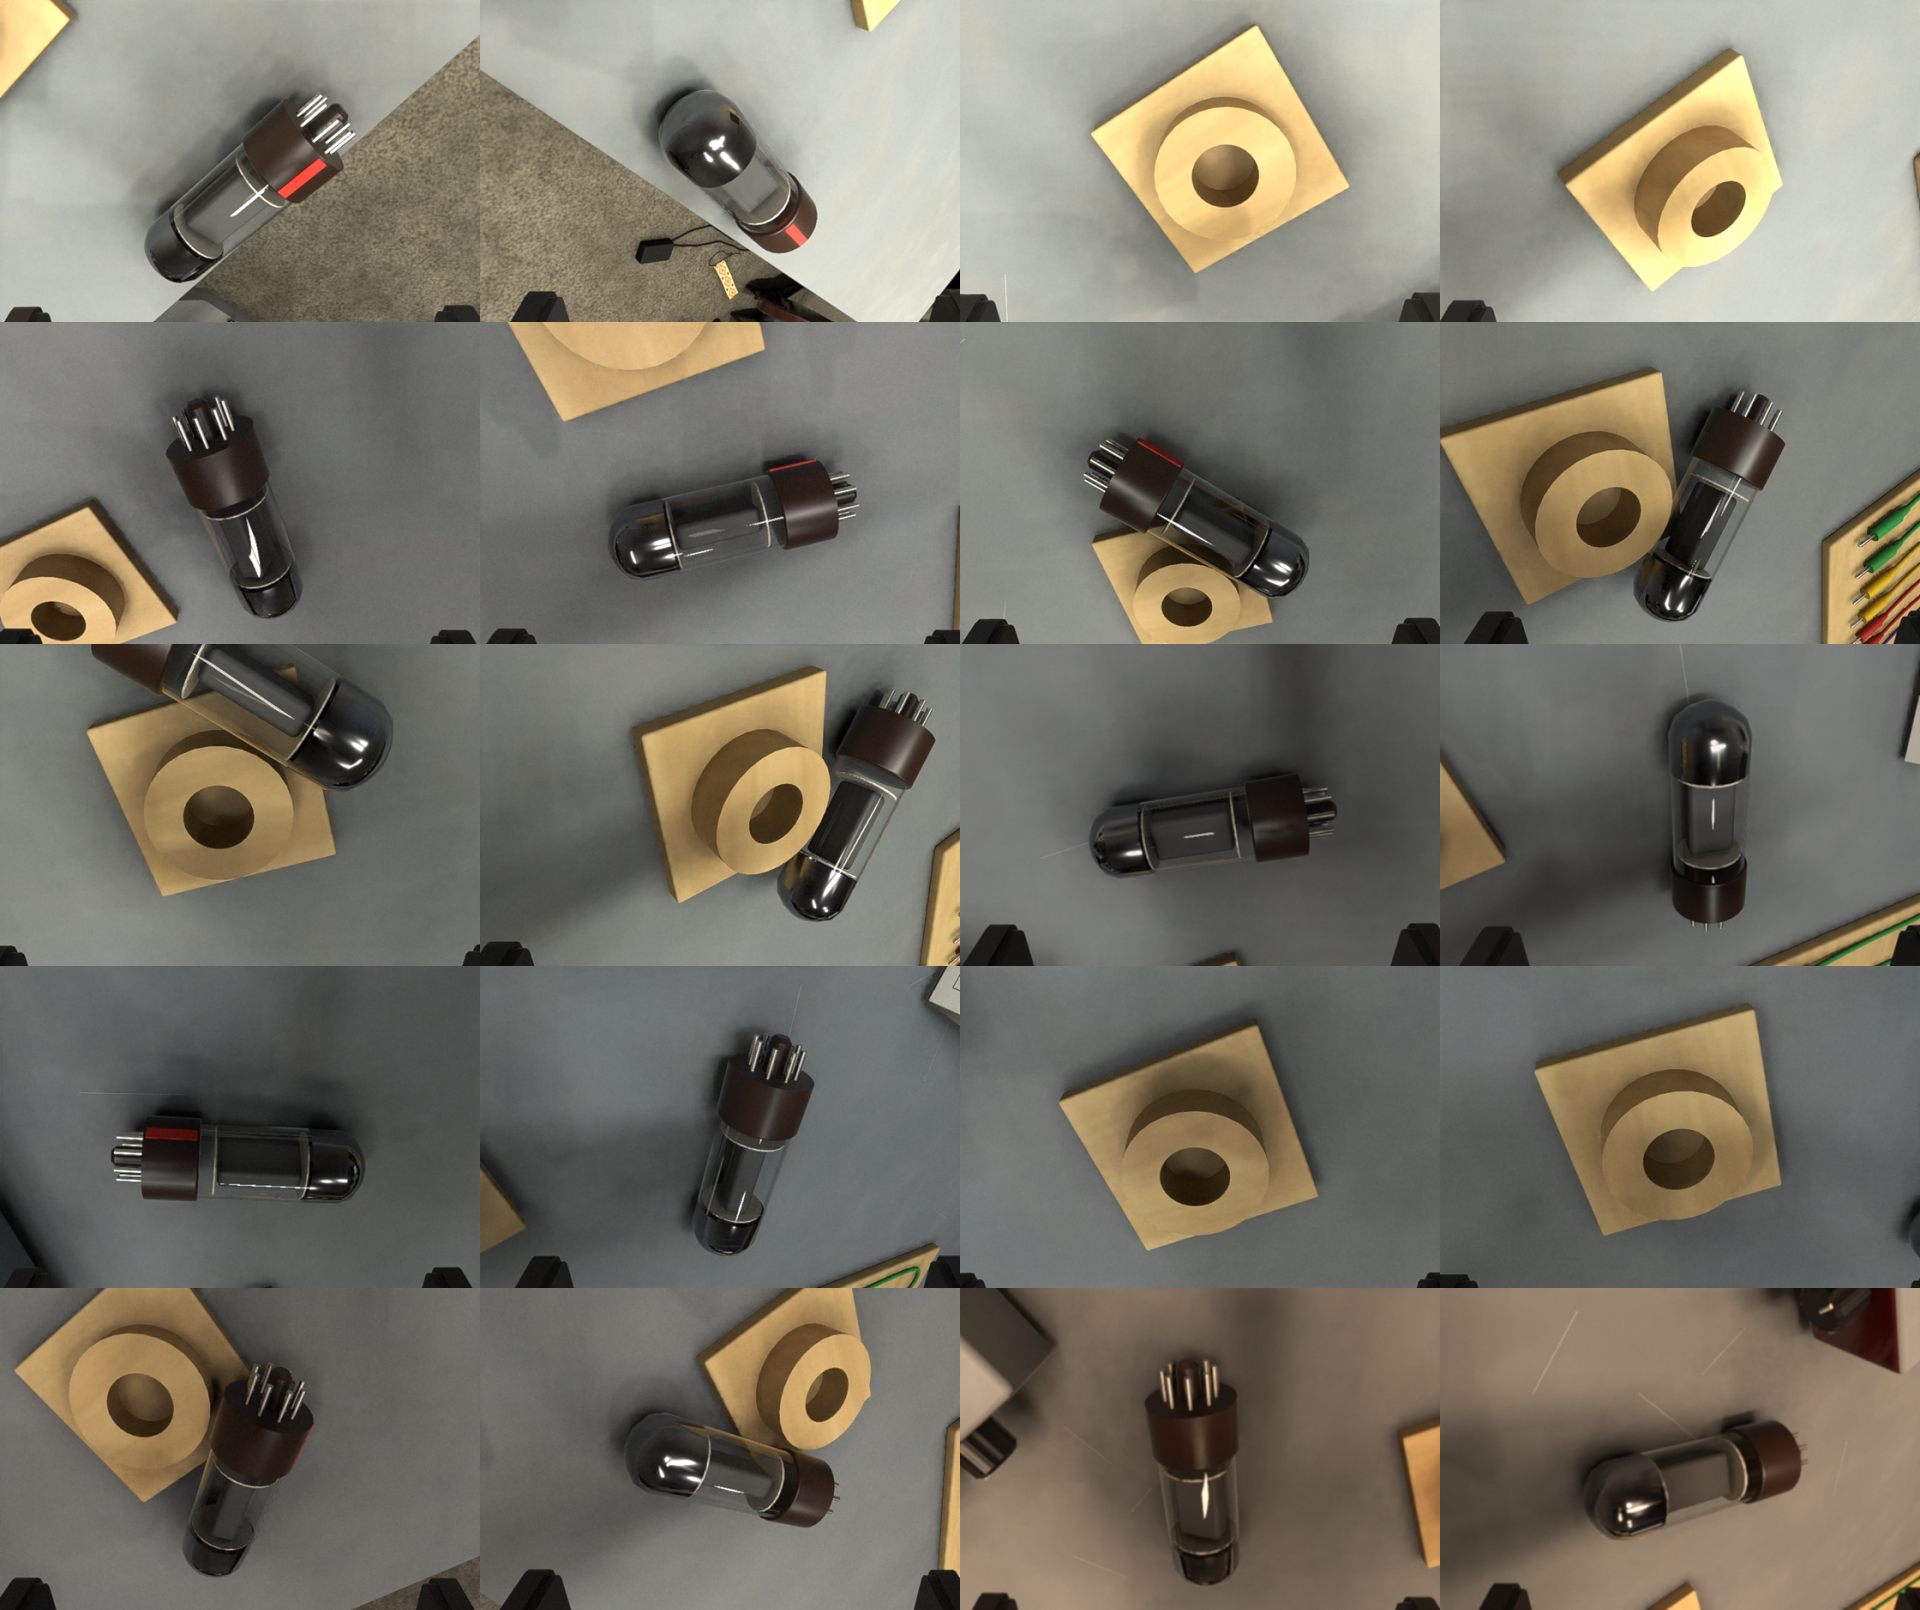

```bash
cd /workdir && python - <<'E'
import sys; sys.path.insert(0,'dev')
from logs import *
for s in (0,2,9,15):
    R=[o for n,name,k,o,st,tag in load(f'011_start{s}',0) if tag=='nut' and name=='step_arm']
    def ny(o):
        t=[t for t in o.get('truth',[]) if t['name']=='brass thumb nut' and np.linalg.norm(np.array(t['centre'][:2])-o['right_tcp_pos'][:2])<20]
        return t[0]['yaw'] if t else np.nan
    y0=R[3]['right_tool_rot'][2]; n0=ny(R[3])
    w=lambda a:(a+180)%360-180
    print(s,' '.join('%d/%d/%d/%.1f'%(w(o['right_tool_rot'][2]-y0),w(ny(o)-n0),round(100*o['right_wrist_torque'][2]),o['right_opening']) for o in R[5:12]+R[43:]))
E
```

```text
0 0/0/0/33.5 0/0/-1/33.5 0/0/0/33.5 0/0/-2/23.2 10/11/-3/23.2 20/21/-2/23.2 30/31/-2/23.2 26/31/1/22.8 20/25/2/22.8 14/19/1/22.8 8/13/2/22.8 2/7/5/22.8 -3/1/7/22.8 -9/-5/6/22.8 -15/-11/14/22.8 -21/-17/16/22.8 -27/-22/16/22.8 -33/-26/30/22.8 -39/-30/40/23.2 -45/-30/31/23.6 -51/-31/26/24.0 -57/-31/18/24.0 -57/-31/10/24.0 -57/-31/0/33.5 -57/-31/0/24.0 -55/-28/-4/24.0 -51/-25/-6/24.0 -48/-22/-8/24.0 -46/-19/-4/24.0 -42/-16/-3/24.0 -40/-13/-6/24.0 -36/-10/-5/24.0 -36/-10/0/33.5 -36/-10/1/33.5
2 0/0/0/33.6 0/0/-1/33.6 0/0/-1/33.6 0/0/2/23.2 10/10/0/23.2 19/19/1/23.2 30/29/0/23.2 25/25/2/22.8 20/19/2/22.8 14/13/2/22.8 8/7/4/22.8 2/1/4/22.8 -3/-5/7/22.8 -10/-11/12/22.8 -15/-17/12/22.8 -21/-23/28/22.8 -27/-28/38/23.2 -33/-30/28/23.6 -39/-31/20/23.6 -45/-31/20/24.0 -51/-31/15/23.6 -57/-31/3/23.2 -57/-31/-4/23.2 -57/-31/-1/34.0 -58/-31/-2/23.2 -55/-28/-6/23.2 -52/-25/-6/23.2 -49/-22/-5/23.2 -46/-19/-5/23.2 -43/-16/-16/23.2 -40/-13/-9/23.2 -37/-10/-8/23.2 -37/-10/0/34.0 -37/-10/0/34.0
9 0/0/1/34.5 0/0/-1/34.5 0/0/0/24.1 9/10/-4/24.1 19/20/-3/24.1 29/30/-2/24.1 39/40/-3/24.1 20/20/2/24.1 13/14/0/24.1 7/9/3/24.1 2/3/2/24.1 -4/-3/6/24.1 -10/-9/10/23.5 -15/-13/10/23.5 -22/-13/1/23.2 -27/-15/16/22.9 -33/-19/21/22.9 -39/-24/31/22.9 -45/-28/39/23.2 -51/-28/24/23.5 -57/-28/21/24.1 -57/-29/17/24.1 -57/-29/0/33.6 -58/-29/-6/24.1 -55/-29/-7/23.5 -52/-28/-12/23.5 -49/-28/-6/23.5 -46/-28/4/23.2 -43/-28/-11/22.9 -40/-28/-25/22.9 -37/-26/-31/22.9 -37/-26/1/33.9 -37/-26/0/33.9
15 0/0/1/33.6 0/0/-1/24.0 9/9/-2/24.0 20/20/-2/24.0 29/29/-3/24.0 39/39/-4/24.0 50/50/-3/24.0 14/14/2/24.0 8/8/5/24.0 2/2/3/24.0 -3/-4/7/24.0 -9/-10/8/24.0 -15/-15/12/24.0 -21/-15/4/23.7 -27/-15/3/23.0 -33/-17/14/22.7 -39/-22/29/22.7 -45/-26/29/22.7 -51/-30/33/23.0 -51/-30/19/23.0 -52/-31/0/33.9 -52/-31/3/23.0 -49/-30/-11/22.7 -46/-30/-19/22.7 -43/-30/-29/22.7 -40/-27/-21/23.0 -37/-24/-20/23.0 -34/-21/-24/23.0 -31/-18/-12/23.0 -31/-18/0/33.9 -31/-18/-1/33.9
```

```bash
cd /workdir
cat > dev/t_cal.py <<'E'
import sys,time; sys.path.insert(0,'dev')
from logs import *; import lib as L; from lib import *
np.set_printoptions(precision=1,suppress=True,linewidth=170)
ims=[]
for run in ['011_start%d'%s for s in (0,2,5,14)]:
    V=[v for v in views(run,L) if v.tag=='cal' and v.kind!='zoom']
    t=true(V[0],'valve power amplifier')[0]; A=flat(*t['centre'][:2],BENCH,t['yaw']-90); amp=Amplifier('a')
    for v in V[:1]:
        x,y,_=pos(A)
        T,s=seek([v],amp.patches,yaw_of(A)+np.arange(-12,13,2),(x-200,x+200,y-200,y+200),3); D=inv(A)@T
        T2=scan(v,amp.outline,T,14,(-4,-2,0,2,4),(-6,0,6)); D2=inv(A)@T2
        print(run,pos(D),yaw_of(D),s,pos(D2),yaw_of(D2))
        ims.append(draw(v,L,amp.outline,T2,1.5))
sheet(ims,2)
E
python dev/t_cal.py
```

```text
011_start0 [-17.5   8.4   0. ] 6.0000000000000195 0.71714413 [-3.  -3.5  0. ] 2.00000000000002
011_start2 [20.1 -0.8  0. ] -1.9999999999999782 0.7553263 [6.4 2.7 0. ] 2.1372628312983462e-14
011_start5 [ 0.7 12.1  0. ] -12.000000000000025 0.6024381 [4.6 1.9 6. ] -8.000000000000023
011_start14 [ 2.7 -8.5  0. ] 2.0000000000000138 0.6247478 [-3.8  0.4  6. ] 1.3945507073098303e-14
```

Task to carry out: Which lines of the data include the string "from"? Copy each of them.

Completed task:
from logs import *
from logs import *; import lib as L; from lib import *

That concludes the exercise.